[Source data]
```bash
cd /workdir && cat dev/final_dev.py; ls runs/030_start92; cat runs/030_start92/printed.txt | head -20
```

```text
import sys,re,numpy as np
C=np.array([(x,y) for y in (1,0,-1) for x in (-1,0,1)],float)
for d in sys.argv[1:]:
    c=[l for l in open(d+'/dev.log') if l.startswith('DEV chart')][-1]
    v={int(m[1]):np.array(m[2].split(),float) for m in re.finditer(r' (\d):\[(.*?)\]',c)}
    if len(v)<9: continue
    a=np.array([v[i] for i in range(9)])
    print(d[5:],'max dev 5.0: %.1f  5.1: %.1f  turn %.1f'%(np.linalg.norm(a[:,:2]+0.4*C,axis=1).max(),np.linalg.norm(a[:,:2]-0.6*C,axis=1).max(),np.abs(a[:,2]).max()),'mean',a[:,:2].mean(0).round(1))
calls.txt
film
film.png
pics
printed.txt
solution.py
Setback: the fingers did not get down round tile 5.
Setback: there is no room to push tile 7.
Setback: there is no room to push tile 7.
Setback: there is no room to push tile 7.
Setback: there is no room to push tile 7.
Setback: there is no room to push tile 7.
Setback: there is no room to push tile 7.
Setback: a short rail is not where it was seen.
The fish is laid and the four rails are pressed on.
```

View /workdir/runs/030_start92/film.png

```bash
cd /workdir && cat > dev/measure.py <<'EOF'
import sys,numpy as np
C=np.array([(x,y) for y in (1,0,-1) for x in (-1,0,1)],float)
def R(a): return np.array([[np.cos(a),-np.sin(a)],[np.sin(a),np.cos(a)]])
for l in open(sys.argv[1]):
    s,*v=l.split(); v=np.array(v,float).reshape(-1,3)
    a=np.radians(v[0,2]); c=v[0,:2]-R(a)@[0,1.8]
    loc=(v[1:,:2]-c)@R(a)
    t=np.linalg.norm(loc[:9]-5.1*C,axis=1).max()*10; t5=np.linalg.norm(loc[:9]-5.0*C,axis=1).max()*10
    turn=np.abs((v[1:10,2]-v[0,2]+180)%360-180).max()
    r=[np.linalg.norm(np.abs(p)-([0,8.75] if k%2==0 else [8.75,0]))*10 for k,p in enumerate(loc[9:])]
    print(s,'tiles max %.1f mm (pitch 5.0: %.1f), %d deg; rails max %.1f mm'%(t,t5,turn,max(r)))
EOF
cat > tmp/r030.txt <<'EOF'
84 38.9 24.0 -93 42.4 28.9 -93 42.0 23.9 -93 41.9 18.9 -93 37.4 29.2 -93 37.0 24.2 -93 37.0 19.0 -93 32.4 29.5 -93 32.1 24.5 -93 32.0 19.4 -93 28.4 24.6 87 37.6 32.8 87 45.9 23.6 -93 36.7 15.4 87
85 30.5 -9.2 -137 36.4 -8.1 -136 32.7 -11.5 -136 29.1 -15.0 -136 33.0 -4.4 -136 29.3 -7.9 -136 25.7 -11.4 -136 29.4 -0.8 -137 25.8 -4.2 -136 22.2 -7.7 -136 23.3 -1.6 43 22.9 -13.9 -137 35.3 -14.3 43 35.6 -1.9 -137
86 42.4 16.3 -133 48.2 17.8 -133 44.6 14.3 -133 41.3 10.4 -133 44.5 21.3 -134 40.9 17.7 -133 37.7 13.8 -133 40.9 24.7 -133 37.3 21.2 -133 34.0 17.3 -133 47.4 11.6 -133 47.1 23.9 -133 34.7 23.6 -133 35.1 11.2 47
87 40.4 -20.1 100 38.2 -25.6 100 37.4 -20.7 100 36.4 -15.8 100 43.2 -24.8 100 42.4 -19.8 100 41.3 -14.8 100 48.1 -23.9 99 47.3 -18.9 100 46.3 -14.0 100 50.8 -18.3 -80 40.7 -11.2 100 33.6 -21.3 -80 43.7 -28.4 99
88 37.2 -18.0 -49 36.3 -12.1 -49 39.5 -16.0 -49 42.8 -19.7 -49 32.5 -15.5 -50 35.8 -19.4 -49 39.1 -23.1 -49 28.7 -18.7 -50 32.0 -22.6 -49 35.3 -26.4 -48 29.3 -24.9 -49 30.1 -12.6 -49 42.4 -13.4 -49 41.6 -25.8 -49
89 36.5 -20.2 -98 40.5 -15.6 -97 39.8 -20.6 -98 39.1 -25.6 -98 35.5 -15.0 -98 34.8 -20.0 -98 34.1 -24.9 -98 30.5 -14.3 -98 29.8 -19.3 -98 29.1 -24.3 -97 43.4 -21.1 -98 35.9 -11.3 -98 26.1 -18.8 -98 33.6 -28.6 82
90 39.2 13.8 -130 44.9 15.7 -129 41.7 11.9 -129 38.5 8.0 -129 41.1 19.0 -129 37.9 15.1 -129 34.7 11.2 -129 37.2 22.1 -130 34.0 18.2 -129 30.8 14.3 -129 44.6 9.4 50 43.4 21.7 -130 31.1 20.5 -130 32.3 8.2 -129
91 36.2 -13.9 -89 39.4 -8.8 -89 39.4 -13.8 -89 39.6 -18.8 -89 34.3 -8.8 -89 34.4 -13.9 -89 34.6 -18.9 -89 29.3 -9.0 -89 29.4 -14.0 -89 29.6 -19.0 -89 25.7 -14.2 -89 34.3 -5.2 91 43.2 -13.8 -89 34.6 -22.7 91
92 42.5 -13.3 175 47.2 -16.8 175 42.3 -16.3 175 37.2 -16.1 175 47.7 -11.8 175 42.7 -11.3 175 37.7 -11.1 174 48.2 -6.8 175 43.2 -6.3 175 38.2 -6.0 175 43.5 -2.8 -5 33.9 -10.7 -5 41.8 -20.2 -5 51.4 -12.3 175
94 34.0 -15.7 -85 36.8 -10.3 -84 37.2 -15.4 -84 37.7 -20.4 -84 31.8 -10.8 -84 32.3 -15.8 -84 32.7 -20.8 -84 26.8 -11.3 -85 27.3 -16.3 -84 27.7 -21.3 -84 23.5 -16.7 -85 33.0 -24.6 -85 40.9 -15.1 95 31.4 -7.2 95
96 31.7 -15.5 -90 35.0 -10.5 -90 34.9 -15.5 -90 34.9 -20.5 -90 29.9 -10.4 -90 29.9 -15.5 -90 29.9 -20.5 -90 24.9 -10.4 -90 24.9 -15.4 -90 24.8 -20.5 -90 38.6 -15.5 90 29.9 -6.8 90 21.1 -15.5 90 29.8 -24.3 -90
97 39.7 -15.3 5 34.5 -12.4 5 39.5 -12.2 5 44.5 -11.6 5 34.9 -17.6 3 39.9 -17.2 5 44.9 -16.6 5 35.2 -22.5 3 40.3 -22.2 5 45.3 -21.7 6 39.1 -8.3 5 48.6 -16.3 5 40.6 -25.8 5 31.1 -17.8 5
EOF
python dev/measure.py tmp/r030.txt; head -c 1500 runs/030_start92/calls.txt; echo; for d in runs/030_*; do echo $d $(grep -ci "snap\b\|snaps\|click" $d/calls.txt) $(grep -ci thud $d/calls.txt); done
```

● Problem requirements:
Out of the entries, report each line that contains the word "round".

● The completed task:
    print(d[5:],'max dev 5.0: %.1f  5.1: %.1f  turn %.1f'%(np.linalg.norm(a[:,:2]+0.4*C,axis=1).max(),np.linalg.norm(a[:,:2]-0.6*C,axis=1).max(),np.abs(a[:,2]).max()),'mean',a[:,:2].mean(0).round(1))
Setback: the fingers did not get down round tile 5.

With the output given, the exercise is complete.